The other half of the trick is Waybar. If Hyprland uses workspaces 10-18 for the external monitor, I do not want the bar to show those numbers literally. I want the external monitor to have its own local-looking 1-9 set.

Waybar’s workspace icons make that easy:

"format-icons": {
  "1": "1",
  "2": "2",
  "3": "3",
  "10": "1",
  "11": "2",
  "12": "3"
}

The full config maps all of 10-18 back to 1-9. It also uses "all-outputs": false so each bar only shows the workspaces relevant to its monitor.
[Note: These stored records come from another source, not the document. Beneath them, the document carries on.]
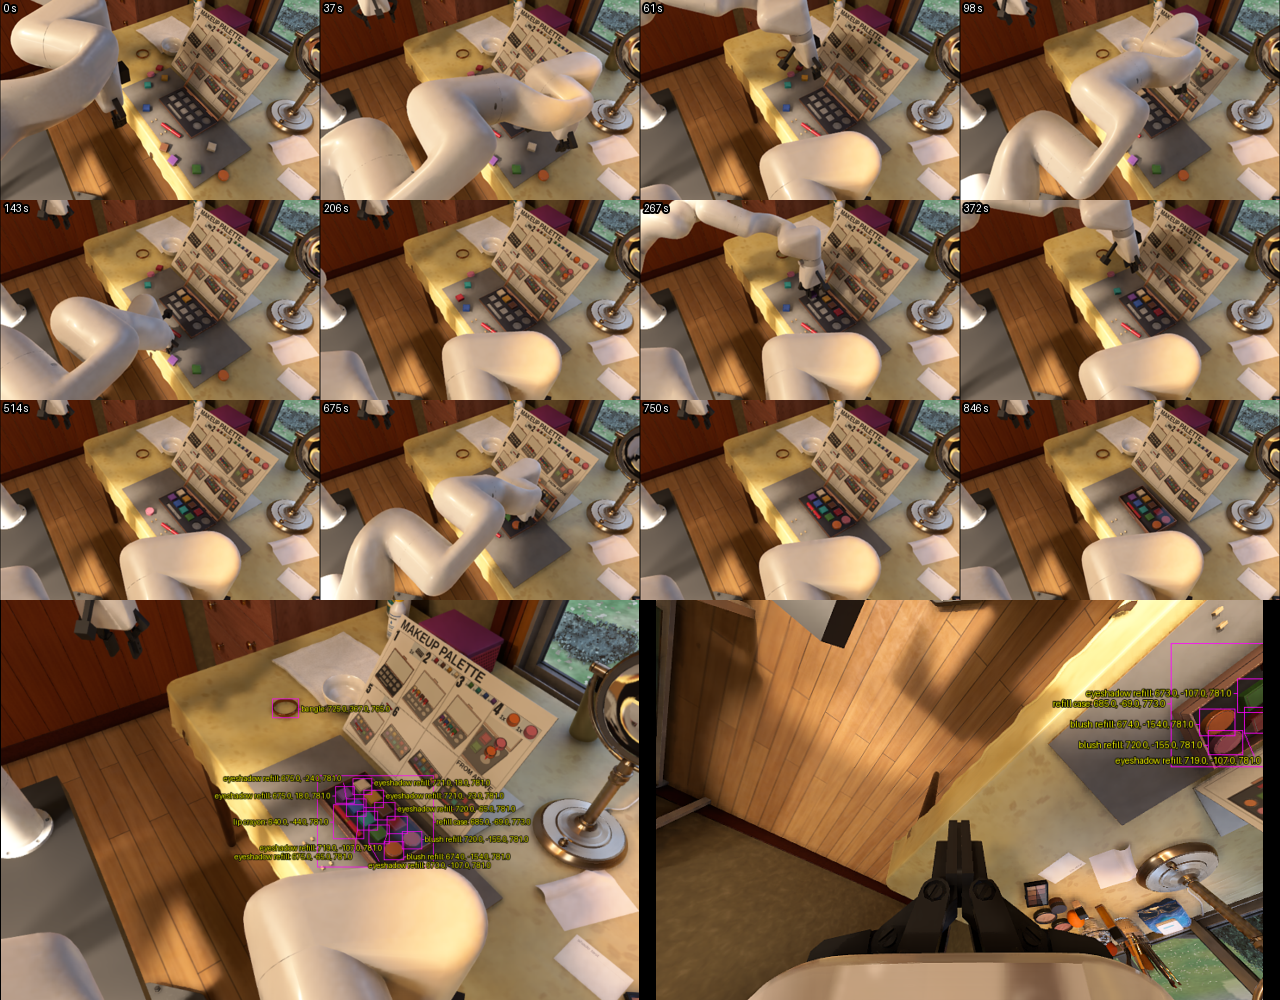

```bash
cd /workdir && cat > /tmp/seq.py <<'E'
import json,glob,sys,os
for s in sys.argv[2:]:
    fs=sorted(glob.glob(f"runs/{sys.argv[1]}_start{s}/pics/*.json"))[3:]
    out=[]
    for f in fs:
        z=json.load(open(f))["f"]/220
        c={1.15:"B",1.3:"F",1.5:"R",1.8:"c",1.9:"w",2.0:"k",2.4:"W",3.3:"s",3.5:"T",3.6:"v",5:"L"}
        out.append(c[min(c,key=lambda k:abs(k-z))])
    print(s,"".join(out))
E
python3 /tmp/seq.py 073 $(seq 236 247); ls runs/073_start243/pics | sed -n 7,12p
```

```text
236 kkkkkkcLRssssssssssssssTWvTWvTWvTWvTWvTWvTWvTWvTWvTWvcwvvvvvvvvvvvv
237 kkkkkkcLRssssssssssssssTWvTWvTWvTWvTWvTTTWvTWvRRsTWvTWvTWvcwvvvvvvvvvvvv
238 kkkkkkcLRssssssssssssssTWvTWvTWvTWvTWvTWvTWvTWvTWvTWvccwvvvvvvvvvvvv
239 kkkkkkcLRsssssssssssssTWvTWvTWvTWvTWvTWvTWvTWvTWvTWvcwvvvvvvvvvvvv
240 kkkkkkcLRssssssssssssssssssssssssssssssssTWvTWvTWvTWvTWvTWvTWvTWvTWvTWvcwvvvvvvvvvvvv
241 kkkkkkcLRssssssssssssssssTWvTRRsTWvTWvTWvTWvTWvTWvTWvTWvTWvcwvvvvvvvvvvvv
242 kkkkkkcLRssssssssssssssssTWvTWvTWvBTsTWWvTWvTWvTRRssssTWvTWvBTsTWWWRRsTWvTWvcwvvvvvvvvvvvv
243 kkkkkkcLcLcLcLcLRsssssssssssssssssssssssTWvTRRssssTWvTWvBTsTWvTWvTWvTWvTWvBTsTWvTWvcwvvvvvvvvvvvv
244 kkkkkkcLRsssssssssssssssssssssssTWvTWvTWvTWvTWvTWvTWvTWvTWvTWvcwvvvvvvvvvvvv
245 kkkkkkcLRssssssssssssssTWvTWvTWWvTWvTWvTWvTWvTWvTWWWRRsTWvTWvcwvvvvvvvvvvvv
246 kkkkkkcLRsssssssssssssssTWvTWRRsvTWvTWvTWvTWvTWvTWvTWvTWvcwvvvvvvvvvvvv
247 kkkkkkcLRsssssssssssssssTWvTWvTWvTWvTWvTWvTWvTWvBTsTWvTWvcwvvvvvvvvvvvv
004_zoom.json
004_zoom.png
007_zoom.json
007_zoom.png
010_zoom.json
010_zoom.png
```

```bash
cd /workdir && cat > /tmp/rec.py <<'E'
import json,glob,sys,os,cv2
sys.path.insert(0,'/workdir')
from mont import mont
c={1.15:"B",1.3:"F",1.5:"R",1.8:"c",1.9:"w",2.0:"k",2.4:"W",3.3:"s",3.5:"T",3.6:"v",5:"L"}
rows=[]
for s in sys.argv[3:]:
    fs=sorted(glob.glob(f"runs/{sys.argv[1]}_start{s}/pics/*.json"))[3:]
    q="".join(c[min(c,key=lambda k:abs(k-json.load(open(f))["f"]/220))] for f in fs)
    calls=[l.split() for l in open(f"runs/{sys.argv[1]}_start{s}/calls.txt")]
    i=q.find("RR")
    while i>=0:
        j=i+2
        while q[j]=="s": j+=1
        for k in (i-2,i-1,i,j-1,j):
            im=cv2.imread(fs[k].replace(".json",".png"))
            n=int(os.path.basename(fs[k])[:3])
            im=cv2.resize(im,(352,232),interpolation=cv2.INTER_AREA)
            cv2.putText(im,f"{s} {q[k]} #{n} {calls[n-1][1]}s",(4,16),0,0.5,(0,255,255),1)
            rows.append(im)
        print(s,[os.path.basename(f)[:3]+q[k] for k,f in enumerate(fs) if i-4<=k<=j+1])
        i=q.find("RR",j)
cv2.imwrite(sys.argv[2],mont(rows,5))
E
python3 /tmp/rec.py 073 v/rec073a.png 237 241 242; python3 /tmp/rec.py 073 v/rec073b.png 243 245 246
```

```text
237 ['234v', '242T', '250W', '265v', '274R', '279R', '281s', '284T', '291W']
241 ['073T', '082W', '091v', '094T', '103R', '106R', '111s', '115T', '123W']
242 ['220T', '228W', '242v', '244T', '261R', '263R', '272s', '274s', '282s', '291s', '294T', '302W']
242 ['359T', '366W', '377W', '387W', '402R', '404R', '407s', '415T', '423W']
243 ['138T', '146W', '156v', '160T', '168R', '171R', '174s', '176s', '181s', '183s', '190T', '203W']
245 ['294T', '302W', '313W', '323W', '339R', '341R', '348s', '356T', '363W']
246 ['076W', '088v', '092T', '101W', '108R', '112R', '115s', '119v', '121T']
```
There is one extra bit of CSS to prevent stale hotplug assignments from showing both workspace sets on one bar:

#workspaces button:not(.hosting-monitor) {
  color: transparent;
  background: transparent;
  border: 0;
  font-size: 0;
  min-width: 0;
  min-height: 0;
  padding: 0;
  margin: 0;
  opacity: 0;
}

The result is a compact bar that behaves more like an Awesome wibar than a generic Hyprland workspace list.

What Hyprland Made Easy

Some pieces translated cleanly:

  • Keybindings are straightforward to express.
  • Auto reload on config save
  • Waybar is soooo much easier than my custom Awesomewm widgets
  • I have my external display centered above my laptop display. This worked out of the box vs the xrandr based bash script I needed for Awesomewm.

The End

So, I realize that I’m not really using hyprland the way it was designed to be used. I’m okay with that. Like I said, I’m an old dog and I don’t have time to learn new tricks.